But MLB’s very first crosstown series happened right here in Illinois in 1906, when the White Sox bested the Cubs in six games.
The 1906 championship was to be MLB’s third World Series, and the first one played west of the Appalachians. It featured a matchup between the heavily-favored Cubs, who had dominated the National League by winning an MLB record 116 games that year, and the so-called “Hitless Wonder” White Sox, who had managed to grab the American League pennant despite having the lowest batting average in the league.
Led by Hall of Fame player-manager Frank Chance, the Cubs had blazed into the World Series in 1906, taking the National League pennant by 20 games over the second place Giants, the defending world champions. Cubs hitters had slugged 20 home runs that year; second only to the Brooklyn Dodgers; in a powerless age that is now known as the “Dead Ball Era” of baseball history. Third baseman Harry Steinfeldt who batted .327 that year with three home runs, was the team’s top hitter along with catcher Johnny Kling (.312) and Chance (.319). Outfielder Frank Schulte swatted seven home runs to lead the team.
On the mound, another future Hall of Famer, Mordecai “Three Finger” Brown put up an astounding 26-6 record that year, with a microscopic 1.04 earned run average. Jack Pfeister also won 20 games for the Cubs in 1906.
Mordecai Brown |
Second baseman Frank Isbell hit a respectable .279, and shortstop George Davis trailed slightly behind at .277, but they were the leading hitters on a team which collectively batted .230 for the season.

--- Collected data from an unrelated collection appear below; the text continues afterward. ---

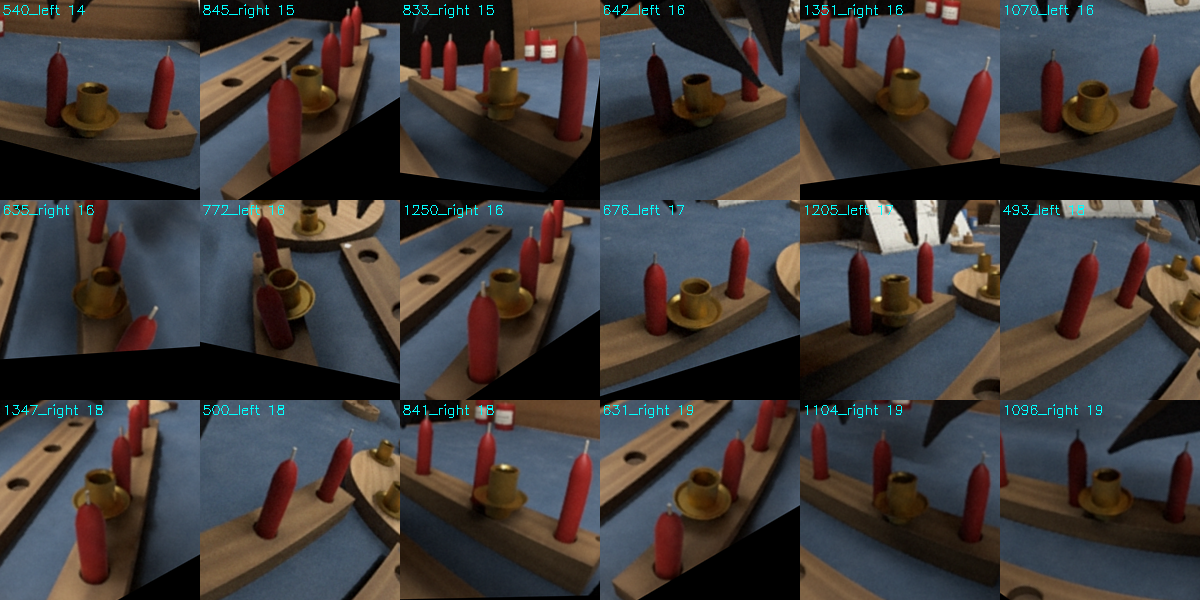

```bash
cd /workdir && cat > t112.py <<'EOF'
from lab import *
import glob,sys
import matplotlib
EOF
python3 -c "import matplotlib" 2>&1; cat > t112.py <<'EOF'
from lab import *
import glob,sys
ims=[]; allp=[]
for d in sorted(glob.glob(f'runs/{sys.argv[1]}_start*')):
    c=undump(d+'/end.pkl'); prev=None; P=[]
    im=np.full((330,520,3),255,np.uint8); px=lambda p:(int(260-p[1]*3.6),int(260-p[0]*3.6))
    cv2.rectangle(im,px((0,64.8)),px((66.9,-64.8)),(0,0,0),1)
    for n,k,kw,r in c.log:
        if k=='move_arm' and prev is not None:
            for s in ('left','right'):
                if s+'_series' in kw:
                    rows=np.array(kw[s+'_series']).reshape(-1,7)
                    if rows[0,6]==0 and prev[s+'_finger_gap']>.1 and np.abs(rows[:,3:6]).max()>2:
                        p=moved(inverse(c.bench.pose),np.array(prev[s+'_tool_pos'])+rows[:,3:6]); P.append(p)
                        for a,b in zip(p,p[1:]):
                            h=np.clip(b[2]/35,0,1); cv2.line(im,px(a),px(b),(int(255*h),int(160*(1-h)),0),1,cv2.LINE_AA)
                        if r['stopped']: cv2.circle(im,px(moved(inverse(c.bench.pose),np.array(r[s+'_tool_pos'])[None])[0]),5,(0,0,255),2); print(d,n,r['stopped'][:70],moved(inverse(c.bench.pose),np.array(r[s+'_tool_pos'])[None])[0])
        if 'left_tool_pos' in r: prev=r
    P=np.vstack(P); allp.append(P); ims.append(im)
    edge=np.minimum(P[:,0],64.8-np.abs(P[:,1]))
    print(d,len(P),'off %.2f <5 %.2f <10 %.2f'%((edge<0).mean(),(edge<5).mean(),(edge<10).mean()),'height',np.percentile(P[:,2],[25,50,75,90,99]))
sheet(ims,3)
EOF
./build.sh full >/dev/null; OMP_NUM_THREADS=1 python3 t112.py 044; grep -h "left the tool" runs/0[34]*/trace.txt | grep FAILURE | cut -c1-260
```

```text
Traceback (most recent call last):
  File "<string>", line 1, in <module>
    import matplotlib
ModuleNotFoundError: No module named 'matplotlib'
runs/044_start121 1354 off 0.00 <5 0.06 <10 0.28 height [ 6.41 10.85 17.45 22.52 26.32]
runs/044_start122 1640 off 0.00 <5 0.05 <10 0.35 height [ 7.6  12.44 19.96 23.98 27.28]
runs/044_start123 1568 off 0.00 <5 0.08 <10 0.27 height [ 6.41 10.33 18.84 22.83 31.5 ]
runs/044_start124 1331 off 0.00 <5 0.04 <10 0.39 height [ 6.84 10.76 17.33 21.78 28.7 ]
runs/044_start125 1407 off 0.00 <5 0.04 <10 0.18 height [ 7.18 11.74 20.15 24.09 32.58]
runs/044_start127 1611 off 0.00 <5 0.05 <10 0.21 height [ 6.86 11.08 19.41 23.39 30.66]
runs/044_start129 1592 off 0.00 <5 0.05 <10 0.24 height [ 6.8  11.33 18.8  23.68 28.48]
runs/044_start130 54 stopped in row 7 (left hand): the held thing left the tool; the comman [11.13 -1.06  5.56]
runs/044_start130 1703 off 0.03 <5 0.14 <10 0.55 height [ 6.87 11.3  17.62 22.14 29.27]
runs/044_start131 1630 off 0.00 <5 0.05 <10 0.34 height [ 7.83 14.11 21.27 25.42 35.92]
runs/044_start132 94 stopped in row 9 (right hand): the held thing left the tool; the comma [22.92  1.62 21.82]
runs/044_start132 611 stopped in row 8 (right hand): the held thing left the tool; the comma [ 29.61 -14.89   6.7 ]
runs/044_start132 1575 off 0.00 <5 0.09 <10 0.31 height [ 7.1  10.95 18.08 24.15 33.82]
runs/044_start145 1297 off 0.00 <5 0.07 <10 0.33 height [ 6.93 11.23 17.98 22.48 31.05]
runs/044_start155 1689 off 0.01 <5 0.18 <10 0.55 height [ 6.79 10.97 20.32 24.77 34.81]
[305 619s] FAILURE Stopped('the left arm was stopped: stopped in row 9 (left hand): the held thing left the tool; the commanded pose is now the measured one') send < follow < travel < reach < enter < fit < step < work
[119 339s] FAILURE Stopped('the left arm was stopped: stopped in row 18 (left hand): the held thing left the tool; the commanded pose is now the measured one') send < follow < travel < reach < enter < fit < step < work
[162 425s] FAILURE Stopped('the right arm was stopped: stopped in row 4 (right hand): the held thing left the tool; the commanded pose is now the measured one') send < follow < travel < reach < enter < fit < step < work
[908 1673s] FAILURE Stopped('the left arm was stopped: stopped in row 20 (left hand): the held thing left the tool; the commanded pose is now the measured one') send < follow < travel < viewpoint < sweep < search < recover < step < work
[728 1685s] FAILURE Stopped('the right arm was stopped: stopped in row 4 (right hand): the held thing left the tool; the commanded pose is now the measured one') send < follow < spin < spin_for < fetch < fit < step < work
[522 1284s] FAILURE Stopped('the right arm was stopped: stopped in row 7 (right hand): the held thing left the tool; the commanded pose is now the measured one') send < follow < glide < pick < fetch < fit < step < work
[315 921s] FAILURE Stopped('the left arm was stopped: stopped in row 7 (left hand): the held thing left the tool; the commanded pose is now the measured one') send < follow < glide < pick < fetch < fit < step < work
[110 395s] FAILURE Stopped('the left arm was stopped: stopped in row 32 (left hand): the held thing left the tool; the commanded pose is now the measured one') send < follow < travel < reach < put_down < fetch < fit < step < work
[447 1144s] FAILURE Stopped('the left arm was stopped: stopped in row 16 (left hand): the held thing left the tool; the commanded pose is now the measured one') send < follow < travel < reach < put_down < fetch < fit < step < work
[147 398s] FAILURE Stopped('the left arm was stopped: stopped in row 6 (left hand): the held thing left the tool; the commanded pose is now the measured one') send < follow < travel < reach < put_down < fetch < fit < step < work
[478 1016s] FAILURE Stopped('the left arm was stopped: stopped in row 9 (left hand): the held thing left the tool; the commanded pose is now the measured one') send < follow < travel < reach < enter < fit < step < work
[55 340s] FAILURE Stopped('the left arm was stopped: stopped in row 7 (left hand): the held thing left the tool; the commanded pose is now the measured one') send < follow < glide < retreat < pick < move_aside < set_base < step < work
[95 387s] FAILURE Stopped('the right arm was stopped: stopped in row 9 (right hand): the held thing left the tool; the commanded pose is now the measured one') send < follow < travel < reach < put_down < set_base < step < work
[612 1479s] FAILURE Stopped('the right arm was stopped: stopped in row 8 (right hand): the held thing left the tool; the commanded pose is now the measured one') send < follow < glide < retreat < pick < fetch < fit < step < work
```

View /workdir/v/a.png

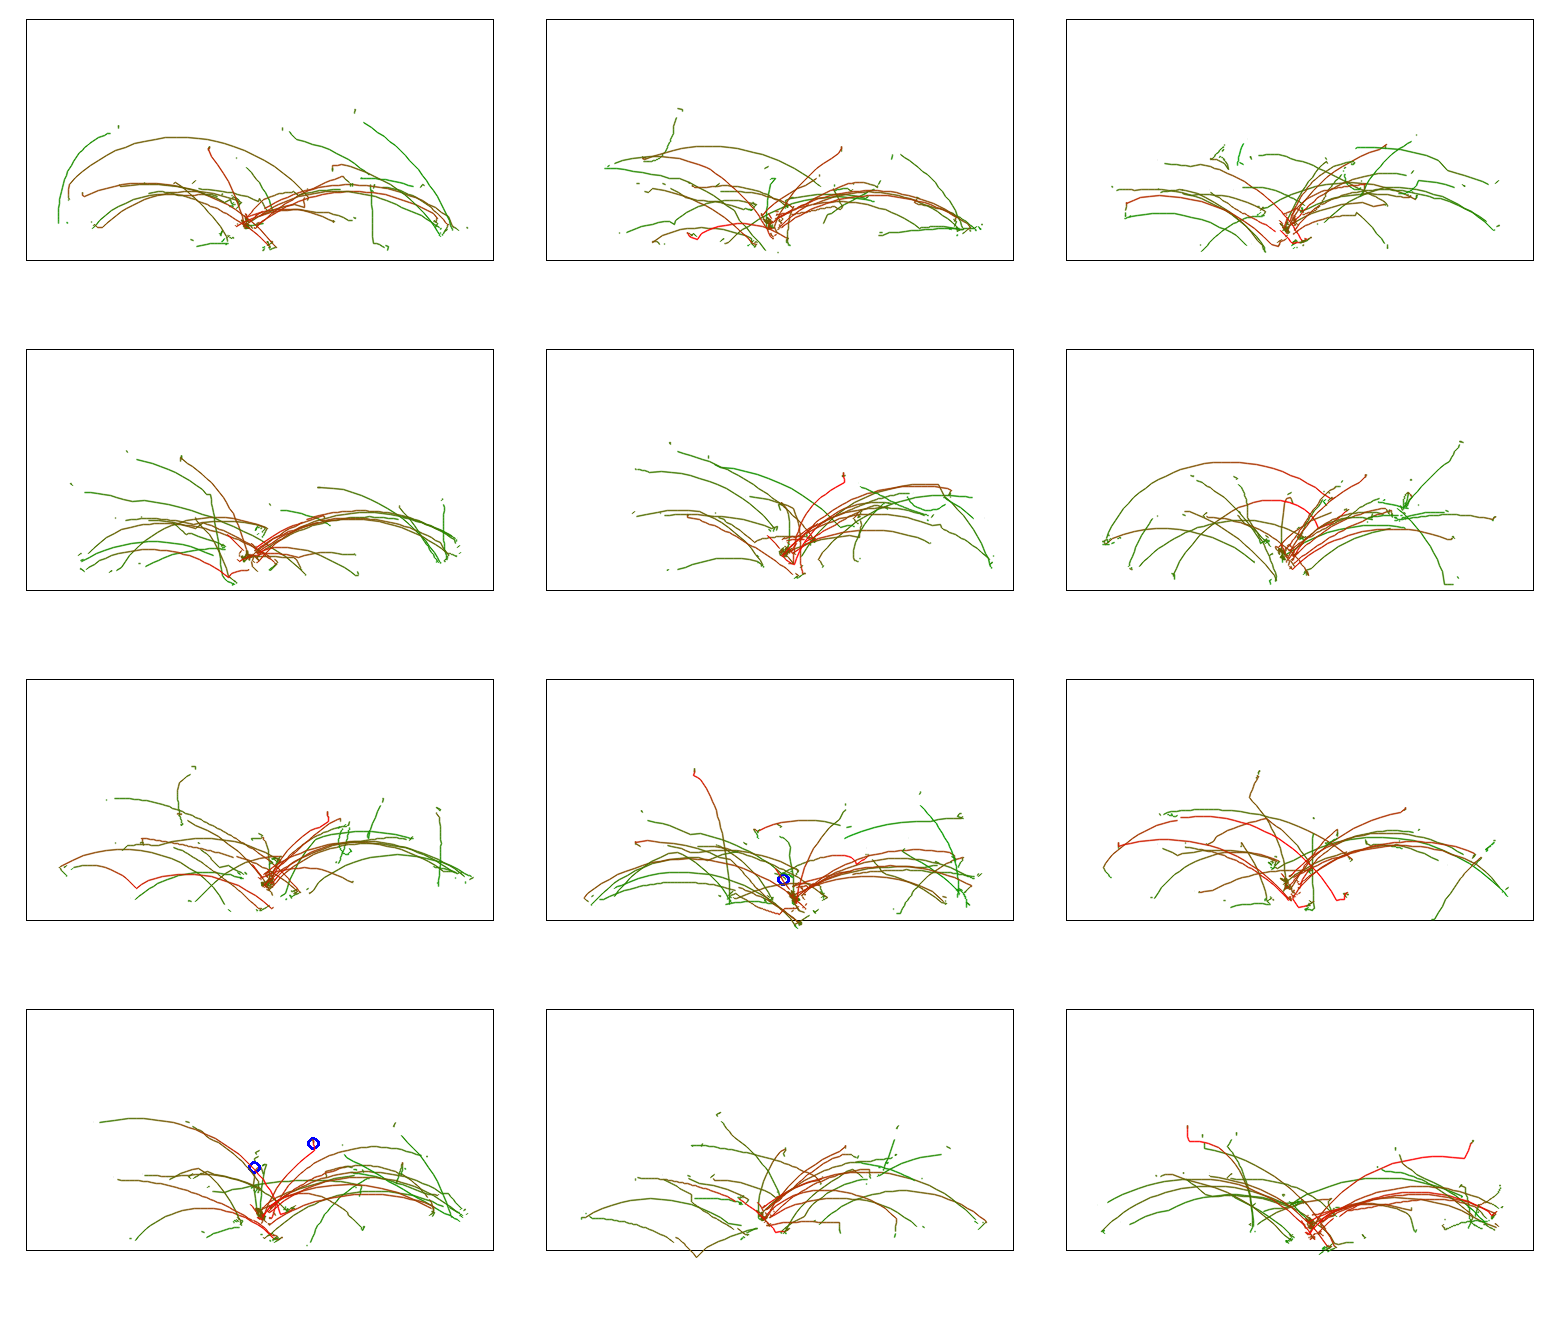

The Sox were last in the American League in batting average, hits, home runs, slugging percentage and total bases.
The Series opened amidst snow flurries on October 9 in front of 12,693 fans crammed into the wooden grandstand at the Cubs’ park: West Side Grounds at Polk and Wolcott. The Cubs started their ace, Brown, against the White Sox’s 20-game winner Nick Altrock. Both started strong, but the Sox broke through first, putting a run on the board in the 5th inning when third baseman George Rohe tripled and scored on an error. The Sox added an insurance run in the 6th and made it hold up after the Cubs plated one in the bottom of the inning on a wild pitch. The Sox held on for a 2-1 win and the early Series lead.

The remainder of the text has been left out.